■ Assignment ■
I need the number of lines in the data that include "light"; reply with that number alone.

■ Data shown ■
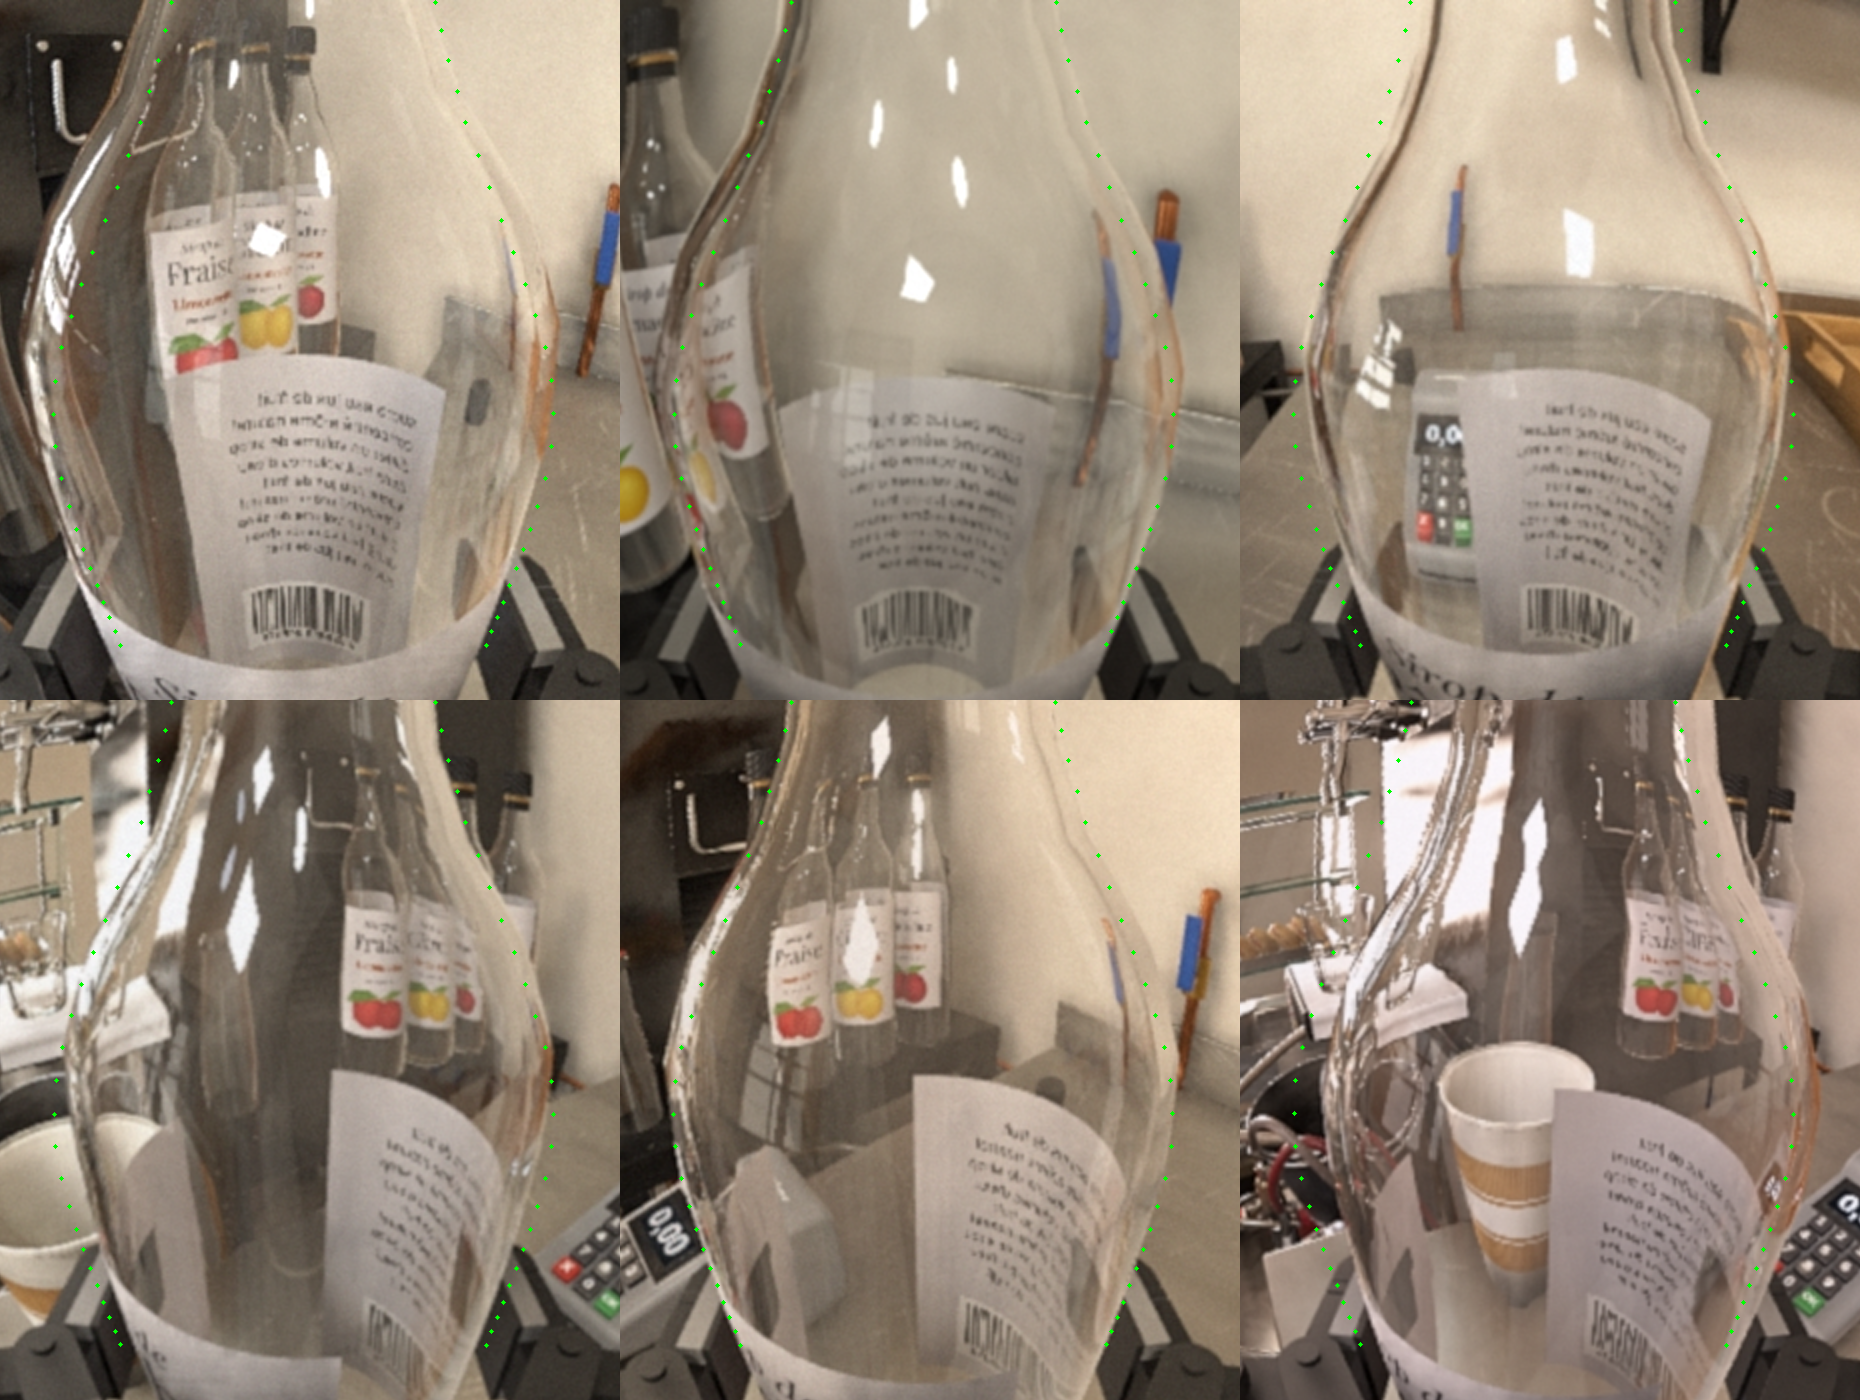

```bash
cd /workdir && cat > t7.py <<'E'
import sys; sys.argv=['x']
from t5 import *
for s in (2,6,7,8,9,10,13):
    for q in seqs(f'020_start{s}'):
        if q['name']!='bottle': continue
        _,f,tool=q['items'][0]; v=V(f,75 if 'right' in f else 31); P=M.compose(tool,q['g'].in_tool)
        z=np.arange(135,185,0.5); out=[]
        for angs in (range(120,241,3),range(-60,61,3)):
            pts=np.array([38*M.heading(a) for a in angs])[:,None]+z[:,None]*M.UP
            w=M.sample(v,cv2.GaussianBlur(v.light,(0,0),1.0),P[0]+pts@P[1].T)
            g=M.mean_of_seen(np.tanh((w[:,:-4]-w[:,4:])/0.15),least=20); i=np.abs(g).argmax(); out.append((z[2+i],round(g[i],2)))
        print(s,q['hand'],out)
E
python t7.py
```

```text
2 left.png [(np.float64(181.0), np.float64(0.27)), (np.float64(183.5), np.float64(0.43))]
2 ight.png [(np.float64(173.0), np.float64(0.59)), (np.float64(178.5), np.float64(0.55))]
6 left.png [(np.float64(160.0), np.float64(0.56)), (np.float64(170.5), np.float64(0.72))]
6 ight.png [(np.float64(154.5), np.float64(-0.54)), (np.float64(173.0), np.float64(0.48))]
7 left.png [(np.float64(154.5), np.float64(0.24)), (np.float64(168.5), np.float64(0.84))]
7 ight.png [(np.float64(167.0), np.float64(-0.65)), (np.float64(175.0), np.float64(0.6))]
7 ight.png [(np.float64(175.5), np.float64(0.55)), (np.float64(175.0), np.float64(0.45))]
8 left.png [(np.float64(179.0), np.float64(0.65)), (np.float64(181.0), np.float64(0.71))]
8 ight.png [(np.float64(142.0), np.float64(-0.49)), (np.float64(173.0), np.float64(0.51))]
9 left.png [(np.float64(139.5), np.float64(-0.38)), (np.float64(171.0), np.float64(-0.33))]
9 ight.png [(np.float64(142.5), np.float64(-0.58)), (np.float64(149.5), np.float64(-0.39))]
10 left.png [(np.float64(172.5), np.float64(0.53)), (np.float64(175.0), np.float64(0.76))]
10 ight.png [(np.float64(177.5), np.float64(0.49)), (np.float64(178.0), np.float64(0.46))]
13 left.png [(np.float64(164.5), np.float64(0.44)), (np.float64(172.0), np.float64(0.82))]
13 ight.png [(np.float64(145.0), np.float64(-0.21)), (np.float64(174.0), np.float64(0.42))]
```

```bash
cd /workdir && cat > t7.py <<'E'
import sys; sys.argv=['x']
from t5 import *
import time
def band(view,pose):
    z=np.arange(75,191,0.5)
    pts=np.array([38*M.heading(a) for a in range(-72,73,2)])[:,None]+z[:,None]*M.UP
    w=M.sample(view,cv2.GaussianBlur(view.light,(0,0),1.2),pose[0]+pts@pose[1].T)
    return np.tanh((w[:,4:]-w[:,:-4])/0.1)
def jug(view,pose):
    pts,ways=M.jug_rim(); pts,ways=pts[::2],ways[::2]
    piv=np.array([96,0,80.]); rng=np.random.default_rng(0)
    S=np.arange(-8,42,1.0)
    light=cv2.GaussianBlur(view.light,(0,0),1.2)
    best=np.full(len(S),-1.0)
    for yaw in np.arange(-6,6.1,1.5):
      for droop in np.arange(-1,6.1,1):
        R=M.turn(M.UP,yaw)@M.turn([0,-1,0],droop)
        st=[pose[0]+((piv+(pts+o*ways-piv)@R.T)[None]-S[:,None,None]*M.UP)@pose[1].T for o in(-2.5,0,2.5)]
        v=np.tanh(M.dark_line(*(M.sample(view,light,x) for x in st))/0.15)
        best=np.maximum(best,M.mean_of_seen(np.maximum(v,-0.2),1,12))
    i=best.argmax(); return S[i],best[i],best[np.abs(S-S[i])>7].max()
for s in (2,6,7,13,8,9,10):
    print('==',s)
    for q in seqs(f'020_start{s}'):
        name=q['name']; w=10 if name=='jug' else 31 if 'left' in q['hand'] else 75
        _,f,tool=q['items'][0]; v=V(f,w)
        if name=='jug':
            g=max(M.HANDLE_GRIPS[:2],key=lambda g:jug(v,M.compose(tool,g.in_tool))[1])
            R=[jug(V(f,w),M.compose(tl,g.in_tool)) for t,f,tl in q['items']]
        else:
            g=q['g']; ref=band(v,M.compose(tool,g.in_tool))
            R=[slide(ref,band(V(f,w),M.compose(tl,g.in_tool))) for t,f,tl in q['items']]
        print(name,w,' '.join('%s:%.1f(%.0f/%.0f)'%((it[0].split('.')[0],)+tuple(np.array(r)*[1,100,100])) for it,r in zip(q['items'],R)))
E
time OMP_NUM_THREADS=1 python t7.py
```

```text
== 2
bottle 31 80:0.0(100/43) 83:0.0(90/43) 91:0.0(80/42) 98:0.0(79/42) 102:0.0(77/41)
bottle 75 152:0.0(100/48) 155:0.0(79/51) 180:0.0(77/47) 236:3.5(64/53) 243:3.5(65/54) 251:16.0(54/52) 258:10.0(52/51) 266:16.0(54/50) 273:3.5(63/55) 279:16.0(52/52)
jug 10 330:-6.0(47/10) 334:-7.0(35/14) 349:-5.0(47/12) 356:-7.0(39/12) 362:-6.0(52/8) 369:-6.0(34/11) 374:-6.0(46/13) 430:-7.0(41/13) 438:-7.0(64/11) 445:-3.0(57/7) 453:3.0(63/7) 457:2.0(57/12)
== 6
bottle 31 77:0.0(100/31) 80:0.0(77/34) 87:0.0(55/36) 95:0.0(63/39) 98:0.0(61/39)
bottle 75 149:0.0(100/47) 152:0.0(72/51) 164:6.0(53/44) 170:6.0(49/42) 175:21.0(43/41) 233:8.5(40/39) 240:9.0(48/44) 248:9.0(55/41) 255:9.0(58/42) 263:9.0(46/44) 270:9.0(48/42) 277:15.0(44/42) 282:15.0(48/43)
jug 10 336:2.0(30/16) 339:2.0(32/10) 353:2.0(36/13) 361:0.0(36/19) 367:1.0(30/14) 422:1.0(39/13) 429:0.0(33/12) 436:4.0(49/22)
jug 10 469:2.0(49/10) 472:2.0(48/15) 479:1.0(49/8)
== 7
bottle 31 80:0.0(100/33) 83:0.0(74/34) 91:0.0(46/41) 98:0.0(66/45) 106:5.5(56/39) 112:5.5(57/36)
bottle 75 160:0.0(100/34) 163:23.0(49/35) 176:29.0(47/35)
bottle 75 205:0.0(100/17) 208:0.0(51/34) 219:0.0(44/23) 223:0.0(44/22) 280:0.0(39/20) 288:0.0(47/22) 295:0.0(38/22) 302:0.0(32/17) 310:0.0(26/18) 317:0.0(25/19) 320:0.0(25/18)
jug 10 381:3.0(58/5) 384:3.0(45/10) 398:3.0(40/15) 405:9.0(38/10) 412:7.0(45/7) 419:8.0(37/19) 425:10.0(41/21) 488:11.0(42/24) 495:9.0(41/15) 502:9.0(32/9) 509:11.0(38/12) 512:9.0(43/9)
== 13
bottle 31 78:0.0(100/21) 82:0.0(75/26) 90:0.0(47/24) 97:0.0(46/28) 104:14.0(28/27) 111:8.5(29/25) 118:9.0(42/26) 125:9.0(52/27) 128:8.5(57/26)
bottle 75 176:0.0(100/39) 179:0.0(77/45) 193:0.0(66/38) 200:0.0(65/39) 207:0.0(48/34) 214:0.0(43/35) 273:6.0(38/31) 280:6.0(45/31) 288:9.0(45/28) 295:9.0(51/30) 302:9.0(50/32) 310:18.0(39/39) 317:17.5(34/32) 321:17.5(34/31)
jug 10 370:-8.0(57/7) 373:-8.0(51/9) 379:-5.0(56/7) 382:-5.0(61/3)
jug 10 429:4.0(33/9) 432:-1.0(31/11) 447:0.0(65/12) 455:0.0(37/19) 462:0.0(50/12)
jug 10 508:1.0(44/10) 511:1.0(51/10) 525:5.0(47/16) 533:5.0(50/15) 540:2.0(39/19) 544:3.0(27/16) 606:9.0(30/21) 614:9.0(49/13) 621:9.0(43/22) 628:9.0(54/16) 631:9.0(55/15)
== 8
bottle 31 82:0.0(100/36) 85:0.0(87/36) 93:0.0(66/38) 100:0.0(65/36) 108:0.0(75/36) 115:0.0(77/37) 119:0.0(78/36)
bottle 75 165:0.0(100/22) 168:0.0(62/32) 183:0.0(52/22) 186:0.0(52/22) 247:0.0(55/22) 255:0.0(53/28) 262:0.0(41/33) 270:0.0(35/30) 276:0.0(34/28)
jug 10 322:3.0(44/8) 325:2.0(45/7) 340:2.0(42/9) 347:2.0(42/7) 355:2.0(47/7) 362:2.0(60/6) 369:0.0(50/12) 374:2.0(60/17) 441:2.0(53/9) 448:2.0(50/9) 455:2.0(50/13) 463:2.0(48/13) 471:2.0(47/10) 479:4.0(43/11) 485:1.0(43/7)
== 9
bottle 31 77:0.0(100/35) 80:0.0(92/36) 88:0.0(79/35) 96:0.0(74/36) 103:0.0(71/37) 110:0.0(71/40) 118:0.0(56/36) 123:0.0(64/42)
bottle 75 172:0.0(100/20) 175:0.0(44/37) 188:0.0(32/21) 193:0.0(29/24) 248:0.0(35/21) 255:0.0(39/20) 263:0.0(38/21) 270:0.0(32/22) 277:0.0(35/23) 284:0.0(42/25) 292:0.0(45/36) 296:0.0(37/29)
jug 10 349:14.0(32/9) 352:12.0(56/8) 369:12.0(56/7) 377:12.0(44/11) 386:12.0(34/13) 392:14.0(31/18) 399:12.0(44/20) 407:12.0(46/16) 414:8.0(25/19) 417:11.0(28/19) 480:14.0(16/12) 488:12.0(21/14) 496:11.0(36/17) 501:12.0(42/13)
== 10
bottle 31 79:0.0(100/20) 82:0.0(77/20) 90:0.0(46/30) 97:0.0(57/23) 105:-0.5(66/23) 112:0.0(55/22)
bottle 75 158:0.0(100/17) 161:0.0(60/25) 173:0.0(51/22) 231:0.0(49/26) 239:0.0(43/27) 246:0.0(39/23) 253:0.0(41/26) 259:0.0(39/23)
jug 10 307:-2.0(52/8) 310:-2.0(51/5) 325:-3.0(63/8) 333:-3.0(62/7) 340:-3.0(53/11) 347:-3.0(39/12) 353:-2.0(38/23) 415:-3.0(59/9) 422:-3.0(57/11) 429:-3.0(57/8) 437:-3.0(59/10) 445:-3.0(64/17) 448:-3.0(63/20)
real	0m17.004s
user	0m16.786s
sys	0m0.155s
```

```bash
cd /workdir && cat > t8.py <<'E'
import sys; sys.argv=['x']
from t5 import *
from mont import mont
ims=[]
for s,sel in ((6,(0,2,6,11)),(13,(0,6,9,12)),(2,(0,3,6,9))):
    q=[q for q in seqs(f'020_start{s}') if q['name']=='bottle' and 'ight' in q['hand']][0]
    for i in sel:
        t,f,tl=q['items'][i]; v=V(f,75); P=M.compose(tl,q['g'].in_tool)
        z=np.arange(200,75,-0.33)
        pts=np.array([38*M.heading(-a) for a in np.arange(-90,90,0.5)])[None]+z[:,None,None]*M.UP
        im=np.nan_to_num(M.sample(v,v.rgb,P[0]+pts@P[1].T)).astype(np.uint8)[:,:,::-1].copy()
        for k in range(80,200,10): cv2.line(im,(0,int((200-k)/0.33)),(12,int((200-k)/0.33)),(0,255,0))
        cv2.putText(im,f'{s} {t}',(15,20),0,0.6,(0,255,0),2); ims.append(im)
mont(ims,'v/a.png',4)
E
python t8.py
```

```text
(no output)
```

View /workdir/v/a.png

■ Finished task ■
4